Current medical imaging reviews·2020
Same journal

Detecting Brain Tumor using Machines Learning Techniques Based on Different Features Extracting Strategies.

Current medical imaging reviews·2020
Same journal

Comparison of Bone Uptake in Bone Scan and Ga-68 PSMA PET/CT Images in Patients with Prostate Cancer.
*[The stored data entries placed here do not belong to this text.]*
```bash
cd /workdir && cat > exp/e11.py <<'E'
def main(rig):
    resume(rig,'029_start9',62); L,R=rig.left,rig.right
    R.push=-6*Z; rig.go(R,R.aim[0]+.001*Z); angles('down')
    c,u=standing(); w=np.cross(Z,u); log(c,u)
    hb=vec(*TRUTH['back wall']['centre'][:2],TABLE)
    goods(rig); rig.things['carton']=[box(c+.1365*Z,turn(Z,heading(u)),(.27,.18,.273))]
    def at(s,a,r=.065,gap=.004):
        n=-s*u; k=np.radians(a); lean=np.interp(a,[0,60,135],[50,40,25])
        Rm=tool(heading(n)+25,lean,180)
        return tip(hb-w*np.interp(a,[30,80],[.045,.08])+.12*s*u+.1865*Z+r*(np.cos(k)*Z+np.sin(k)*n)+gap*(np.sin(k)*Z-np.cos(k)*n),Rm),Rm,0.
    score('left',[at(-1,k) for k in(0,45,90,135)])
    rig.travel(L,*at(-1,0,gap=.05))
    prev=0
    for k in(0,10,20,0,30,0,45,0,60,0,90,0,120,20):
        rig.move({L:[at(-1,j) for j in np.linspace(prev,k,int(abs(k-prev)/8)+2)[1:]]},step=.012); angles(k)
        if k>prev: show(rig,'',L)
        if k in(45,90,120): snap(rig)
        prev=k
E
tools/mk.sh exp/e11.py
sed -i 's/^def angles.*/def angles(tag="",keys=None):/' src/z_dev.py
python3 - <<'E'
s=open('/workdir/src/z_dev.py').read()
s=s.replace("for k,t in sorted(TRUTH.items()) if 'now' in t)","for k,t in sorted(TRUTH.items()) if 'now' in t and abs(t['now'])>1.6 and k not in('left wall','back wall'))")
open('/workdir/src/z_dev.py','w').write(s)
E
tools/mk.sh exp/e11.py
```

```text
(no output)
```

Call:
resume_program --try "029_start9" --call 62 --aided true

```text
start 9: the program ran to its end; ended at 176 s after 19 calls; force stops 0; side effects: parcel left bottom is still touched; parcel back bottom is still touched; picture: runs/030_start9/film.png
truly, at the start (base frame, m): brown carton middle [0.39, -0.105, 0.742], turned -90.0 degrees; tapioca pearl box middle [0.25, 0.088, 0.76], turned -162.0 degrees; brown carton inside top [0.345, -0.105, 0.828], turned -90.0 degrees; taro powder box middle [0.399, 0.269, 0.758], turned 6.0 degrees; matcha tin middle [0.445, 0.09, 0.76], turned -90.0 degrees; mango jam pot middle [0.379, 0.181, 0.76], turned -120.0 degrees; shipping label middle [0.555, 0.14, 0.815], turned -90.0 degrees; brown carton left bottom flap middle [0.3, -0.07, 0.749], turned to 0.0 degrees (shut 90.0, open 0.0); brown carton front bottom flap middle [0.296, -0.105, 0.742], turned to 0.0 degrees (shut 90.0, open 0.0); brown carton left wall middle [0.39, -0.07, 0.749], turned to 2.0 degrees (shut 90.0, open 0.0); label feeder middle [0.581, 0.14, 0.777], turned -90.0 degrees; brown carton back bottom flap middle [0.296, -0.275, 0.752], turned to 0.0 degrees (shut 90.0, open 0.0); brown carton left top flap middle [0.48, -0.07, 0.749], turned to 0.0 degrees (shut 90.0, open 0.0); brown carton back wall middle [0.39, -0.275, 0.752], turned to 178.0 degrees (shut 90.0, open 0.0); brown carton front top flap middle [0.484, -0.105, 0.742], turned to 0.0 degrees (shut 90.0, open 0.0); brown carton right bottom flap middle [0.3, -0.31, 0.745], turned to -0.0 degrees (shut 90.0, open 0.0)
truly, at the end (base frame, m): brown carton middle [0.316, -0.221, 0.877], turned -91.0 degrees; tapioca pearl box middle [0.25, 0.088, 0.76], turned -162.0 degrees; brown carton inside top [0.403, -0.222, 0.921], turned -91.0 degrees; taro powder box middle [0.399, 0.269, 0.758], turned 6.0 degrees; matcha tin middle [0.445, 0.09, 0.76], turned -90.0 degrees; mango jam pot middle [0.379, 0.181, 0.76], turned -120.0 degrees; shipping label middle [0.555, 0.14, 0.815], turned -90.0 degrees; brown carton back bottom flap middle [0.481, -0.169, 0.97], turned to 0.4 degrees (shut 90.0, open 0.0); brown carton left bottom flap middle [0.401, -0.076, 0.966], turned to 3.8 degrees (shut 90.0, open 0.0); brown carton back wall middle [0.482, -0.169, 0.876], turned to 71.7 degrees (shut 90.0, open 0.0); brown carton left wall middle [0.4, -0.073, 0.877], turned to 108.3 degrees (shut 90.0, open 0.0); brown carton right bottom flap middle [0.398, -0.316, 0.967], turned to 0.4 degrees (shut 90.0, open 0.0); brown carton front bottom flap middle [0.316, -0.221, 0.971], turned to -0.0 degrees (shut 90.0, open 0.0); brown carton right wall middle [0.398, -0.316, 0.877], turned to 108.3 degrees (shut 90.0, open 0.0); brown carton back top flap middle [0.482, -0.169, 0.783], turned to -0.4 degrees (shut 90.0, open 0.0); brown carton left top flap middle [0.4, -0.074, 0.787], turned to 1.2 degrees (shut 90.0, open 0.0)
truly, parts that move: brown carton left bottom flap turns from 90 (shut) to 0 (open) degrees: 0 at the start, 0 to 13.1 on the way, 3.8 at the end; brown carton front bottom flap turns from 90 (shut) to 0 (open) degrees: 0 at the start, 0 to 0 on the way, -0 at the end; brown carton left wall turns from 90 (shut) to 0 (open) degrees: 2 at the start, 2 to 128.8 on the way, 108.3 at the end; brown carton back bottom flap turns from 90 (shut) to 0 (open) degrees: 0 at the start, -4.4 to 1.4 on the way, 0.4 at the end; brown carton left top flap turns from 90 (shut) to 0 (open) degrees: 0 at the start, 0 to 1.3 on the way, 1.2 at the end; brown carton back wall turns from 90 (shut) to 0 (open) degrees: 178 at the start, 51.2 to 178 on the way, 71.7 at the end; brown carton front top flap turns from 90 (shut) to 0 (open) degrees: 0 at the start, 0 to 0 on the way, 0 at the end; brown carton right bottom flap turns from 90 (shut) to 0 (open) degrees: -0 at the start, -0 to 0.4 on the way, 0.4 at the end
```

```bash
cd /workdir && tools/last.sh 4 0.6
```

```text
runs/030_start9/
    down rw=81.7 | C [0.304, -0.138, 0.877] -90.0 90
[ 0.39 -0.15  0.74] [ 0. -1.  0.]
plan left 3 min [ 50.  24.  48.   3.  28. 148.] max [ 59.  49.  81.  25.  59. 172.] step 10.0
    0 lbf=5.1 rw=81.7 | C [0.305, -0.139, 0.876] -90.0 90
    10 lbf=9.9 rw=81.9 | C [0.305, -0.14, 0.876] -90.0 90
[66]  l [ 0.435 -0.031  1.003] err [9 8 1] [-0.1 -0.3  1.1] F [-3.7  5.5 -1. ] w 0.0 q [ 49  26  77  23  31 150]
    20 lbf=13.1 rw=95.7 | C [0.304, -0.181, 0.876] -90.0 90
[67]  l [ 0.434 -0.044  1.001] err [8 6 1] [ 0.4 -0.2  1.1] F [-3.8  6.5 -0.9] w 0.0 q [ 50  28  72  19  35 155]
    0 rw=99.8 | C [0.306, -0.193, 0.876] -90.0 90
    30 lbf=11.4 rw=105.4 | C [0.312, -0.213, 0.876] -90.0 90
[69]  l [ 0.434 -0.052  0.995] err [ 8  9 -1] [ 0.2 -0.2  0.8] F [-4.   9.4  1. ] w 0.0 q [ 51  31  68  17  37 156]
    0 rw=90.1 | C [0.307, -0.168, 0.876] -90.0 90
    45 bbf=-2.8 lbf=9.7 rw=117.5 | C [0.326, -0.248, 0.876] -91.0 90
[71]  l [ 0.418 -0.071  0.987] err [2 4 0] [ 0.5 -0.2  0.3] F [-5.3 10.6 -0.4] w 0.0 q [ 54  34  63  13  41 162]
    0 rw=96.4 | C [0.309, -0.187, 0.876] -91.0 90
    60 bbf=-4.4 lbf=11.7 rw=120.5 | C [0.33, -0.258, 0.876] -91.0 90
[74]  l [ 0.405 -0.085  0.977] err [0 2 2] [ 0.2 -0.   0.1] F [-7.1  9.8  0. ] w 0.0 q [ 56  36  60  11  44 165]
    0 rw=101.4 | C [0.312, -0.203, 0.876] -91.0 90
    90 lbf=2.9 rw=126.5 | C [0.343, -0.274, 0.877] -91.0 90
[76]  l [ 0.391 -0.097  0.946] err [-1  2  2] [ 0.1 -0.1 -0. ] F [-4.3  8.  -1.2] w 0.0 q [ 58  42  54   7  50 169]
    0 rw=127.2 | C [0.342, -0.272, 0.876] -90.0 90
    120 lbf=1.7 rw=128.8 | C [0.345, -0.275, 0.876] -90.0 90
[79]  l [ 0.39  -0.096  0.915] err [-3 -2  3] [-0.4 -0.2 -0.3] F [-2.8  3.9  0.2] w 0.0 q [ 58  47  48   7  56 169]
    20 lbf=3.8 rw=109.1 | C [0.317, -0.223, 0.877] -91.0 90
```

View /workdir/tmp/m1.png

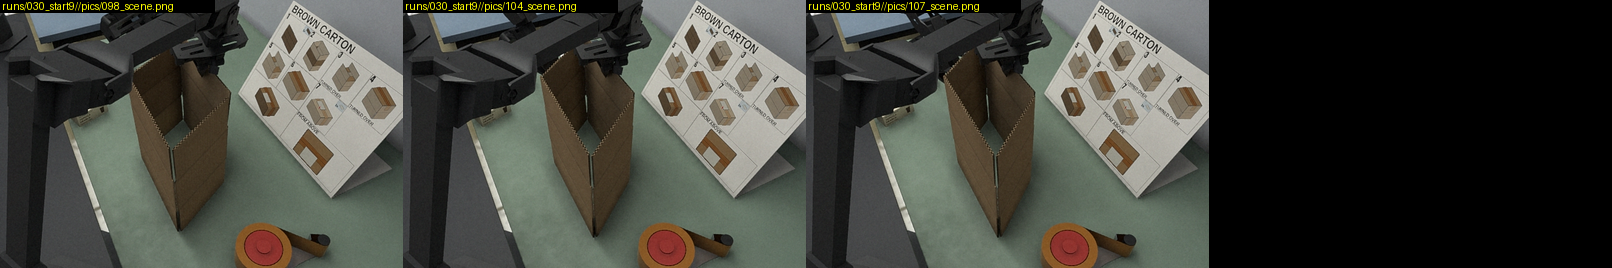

Current medical imaging reviews·2020
See all related articles

Related Experiment Video

Updated: Jun 12, 2026

Modeling the Functional Network for Spatial Navigation in the Human Brain
05:55

Modeling the Functional Network for Spatial Navigation in the Human Brain

Published on: October 13, 2023

Models of functional neuroimaging data.

Klaas Enno Stephan1, Jeremie Mattout, Olivier David

  • 1The Wellcome Dept. of Cognitive Neurology, University College London Queen Square, London, UK WC1N 3BG.

Current Medical Imaging Reviews
|June 8, 2010
PubMed
Summary
This summary is machine-generated.

This review covers models for analyzing functional neuroimaging data, explaining their relationships from anatomical to complex causal interactions. Understanding these models is key to inferring brain function from neuroimaging.

More Related Videos

Concurrent EEG and Functional MRI Recording and Integration Analysis for Dynamic Cortical Activity Imaging
11:28

Concurrent EEG and Functional MRI Recording and Integration Analysis for Dynamic Cortical Activity Imaging

Published on: June 30, 2018

Basics of Multivariate Analysis in Neuroimaging Data
06:35

Basics of Multivariate Analysis in Neuroimaging Data

Published on: July 24, 2010

Related Experiment Videos

Last Updated: Jun 12, 2026

Modeling the Functional Network for Spatial Navigation in the Human Brain
05:55

Modeling the Functional Network for Spatial Navigation in the Human Brain

Published on: October 13, 2023

Concurrent EEG and Functional MRI Recording and Integration Analysis for Dynamic Cortical Activity Imaging
11:28

Concurrent EEG and Functional MRI Recording and Integration Analysis for Dynamic Cortical Activity Imaging

Published on: June 30, 2018

Basics of Multivariate Analysis in Neuroimaging Data
06:35

Basics of Multivariate Analysis in Neuroimaging Data

Published on: July 24, 2010

Area of Science:

  • Neuroscience
  • Computational Neuroscience
  • Medical Imaging Analysis

Background:

  • Functional neuroimaging data analysis relies on models of brain function.
  • Current models range from anatomical to mathematical, including hemodynamic and neuronal responses.

Purpose of the Study:

  • To review and interrelate key models used for analyzing functional neuroimaging data.
  • To provide a framework for understanding inferences about brain function from neuroimaging.

Main Methods:

  • Review of anatomical foundations of brain function models.
  • Introduction to statistical models (e.g., general linear model) for inference.
  • Discussion of biophysical and effective connectivity models for causal inference.
  • Examination of neuronal mass models for electroencephalographic (EEG) data.

Main Results:

  • Models are interrelated, building from anatomical to complex causal inference.
  • Statistical models facilitate inferences about the location of neuronal responses.
  • Biophysical and connectivity models address the causality of responses.
  • Neuronal mass models offer mechanistic insights into evoked responses.

Conclusions:

  • A comprehensive understanding of various models is crucial for accurate brain function inference.
  • Models range in complexity, addressing different aspects from localization to causality.
  • Advanced models like neuronal mass models enable mechanistic understanding of neural processes.